I want to be able to override a superclass method, and I want to be
certain that I get to handle the method before any of my subclasses do.
This suggests I want to use inner.
2.
At the same time, I want my subclasses to be able to override this
method, not augment it. If I call inner and my subclass calls super,
control should jump to *my superclass*.
In other words, I want to get a sort of “first try” at handling the method
so that if I choose to, I can neglect to call my subclass’s implementation
altogether. But if I decide *not* to handle it, then I want super-style
dispatch to proceed as if my class were never there at all.
At first, I thought this wasn’t possible using Racket’s class system, since
if I override my superclass’s method using overment, the subclass
necessarily cannot use super, violating requirement 2. Yet if I use override,
I don’t get the “first try” I want, violating requirement 1. However, after
some thought, I realized it’s possible if I’m willing to use *two* classes
rather than one:
(define my-superclass%
(class object%
(define/public (m x) `(foo ,x))
(super-new)))
(define my-class%
(let ()
(define-local-member-name super-m)
(class (class my-superclass%
(define/public (super-m x)
(super m x))
(define/overment (m x)
(if (not x)
'skip
(inner (error "impossible") m x)))
(super-new))
(inherit super-m)
(define/augride (m x)
(super-m x))
(super-new))))
The trick here is twofold:
1.
First, I override m using overment, which ensures method dispatch will
call my implementation first.
2.
Next, I augment my own implementation of m using augride, which makes
the method overridable again in subclasses. To satisfy the other half of
requirement 2, my augmentation calls my-superclass%’s implementation of m
via a sort of secret “side channel,” kept private using
define-local-member-name.
Using this trick, subclasses of my-class% can still override m, and as long
as x is non-#f, my sneaky interposition doesn’t seem to have any effect.
But if x *is* #f, I can short-circuit the computation immediately:
(define my-subclass%
(class my-class%
(define/override (m x)
`(baz ,(super m x)))
(super-new)))
(define obj (new my-subclass%))
(send obj m #t) ; => '(baz (foo #t))
(send obj m #f) ; => 'skip
I think this is kind of cute, since it makes it possible to effectively
conditionally interpose on method dispatch.

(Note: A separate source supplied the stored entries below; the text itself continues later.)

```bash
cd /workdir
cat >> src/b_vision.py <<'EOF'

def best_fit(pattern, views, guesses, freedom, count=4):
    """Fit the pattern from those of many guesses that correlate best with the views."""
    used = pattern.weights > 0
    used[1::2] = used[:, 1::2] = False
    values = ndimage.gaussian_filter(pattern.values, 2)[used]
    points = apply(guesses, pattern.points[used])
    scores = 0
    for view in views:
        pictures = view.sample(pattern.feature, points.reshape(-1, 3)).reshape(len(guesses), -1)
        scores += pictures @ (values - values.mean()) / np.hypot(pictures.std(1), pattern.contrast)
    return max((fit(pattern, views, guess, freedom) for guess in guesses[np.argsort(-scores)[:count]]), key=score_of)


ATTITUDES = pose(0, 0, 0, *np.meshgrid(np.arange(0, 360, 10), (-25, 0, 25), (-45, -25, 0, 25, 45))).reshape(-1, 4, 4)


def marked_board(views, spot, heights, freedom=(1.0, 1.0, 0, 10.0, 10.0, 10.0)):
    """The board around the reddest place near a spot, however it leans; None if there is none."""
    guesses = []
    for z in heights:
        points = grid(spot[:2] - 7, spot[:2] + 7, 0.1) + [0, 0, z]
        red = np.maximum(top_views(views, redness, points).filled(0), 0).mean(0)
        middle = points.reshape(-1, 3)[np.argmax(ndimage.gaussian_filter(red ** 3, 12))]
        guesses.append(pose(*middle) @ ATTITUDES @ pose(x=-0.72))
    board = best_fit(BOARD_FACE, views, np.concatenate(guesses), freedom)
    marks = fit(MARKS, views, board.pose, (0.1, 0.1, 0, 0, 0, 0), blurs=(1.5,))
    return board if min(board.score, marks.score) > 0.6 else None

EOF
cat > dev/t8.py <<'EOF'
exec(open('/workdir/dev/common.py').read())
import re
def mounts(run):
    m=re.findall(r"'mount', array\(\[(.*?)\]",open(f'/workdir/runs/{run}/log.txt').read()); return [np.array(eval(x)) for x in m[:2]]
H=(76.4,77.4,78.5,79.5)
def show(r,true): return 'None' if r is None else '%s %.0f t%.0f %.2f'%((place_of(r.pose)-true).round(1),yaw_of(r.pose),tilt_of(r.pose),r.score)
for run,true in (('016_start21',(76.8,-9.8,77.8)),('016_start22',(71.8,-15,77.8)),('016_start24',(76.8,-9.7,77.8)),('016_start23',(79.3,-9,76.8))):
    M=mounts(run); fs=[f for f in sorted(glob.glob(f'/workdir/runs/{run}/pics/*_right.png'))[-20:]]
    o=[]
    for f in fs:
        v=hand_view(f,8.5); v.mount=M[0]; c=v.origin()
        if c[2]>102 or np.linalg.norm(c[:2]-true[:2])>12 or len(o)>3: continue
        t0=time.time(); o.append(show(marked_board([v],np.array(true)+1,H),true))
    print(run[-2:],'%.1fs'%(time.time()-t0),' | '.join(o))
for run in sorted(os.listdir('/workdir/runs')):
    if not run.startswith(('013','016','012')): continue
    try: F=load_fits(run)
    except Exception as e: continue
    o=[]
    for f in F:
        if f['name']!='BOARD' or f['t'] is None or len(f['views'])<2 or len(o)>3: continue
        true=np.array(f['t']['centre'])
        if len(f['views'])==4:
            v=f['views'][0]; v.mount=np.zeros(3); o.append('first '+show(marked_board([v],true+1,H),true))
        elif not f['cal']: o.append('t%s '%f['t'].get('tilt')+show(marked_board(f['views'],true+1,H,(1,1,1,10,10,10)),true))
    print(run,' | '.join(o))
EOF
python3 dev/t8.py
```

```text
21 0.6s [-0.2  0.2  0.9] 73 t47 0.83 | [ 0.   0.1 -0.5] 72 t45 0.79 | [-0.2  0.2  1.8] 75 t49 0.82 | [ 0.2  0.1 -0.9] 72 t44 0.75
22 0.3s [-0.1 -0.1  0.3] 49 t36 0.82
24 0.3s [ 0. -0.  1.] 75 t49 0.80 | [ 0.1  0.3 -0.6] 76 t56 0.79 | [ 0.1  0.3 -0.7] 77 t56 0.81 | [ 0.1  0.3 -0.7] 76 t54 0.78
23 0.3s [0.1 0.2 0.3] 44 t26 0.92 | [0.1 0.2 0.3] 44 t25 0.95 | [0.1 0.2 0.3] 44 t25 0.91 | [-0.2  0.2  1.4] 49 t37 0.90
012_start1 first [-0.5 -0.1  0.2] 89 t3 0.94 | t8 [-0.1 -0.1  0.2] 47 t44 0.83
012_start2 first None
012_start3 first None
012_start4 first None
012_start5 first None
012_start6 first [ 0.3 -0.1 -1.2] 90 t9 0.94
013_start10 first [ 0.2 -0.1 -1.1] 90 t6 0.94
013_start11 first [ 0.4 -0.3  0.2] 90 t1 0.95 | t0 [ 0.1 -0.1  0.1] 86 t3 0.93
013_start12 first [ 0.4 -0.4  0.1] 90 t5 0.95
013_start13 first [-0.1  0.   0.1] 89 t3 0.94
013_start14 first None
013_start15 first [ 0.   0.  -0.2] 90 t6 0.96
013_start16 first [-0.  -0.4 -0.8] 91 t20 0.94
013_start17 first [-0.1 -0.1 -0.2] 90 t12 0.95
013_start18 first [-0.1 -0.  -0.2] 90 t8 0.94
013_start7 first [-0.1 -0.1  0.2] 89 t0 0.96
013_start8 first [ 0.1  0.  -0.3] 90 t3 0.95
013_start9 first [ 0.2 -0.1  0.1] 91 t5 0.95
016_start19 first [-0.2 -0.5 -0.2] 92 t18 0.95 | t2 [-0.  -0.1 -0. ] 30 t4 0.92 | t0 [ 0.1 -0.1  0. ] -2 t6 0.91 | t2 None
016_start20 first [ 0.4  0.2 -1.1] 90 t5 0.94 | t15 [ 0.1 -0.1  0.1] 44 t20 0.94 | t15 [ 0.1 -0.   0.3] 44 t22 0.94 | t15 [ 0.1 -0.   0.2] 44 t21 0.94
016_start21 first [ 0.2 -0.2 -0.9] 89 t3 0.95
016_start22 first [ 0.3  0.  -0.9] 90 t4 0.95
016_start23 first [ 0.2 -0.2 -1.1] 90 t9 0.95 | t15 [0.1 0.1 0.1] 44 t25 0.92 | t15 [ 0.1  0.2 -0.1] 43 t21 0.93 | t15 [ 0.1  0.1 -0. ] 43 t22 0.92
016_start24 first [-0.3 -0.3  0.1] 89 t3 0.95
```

However, it’s rather awkward to
write. This brings me to my question: is there any simpler way to do this?
And are there any hidden gotchas to my technique?
Thanks,
Alexis
--
You received this message because you are subscribed to the Google Groups
"Racket Users" group.
To unsubscribe from this group and stop receiving emails from it, send an email
to [email protected].
To view this discussion on the web visit
https://groups.google.com/d/msgid/racket-users/CAA8dsae1HR2CVUNq3aC4nc2vpPU6L9f-ENor-074LyZnWXgKYg%40mail.gmail.com.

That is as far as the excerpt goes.